La Rete africana dei gesuiti contro l’AIDS in tempo di COVID-19
Di Ismael Matambura SJ, AJAN Direttore
La Giornata mondiale contro l'AIDS è un giorno importante che aiuta tutti noi a riflettere sulla devastazione che questa malattia ha causato all'umanità dalla sua nascita. Secondo l'UNAIDS, oltre 75,7 milioni di persone sono state infettate dal virus dal 1981, e oltre 32 milioni di persone hanno perso la vita per malattie legate all'AIDS. È un giorno per ricordare coloro che sono stati infettati e colpiti dalla malattia in tutto il mondo, e per riflettere sugli sforzi che tutti noi stiamo facendo e su cosa possiamo fare per fermare la malattia. Rimane un grande killer, nonostante i numerosi progressi ottenuti finora.

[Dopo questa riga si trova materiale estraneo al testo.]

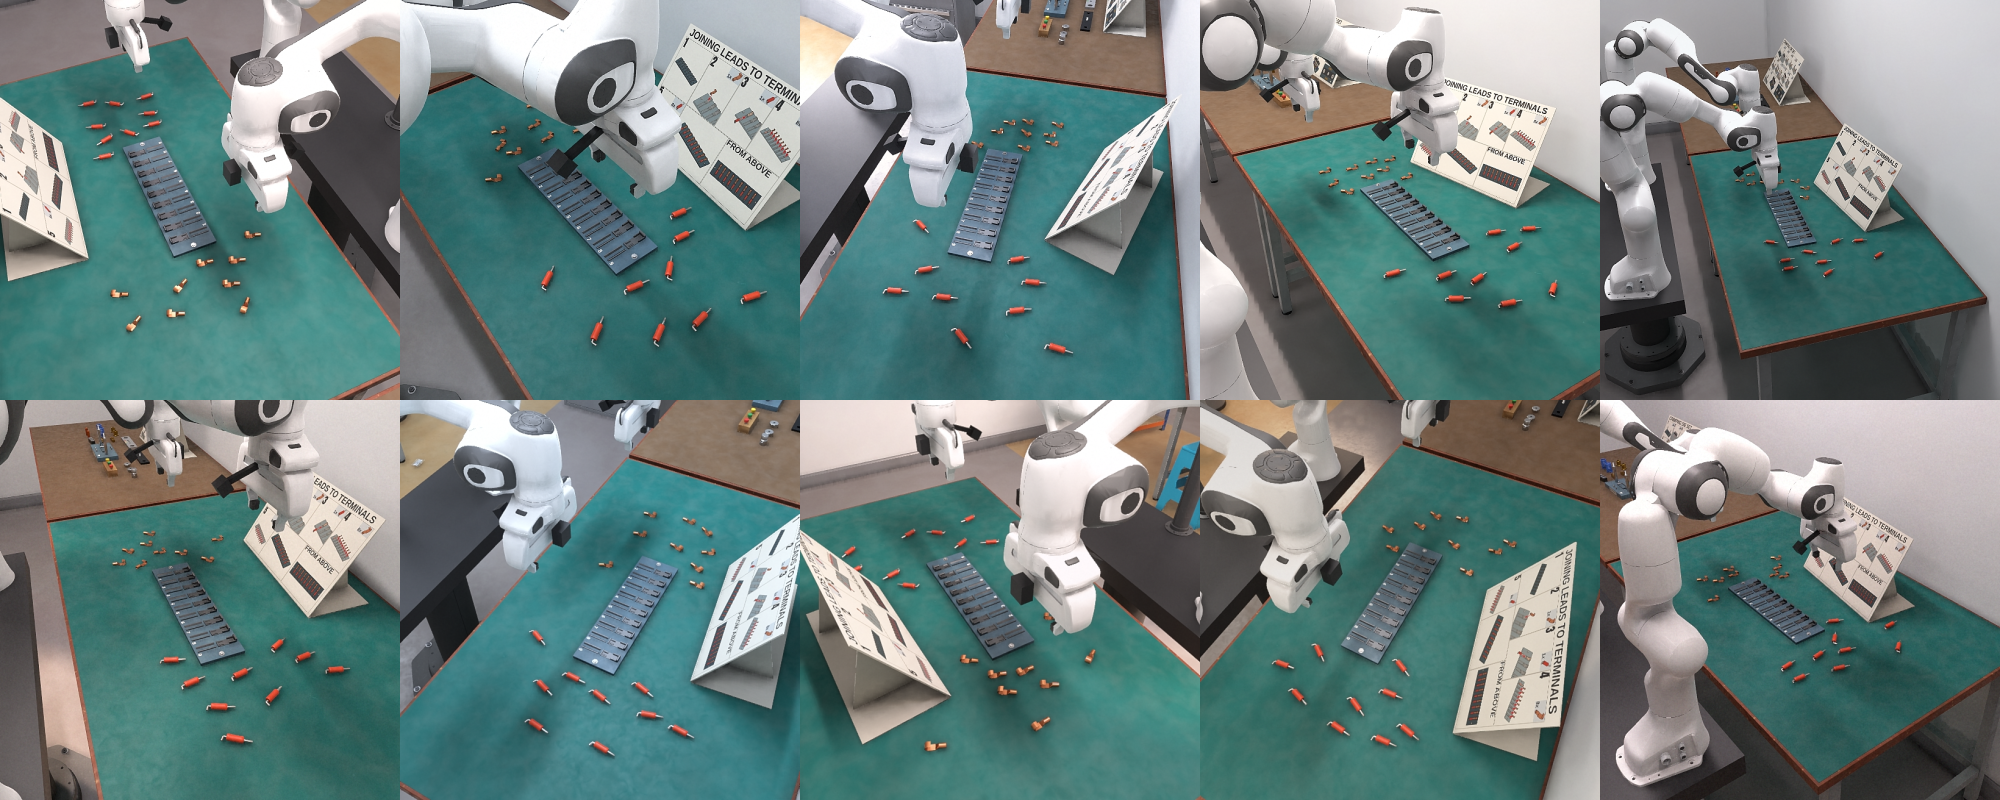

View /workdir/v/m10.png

Il segretariato della Rete africana dei gesuiti contro l'AIDS - AJAN (African Jesuit AIDS Network) coordina gli sforzi dei centri gesuiti in Africa che sono coinvolti nella lotta quotidiana contro l'HIV e l'AIDS. Si occupa anche di pubblicazioni, mobilitazione delle risorse, advocacy e sviluppo di programmi.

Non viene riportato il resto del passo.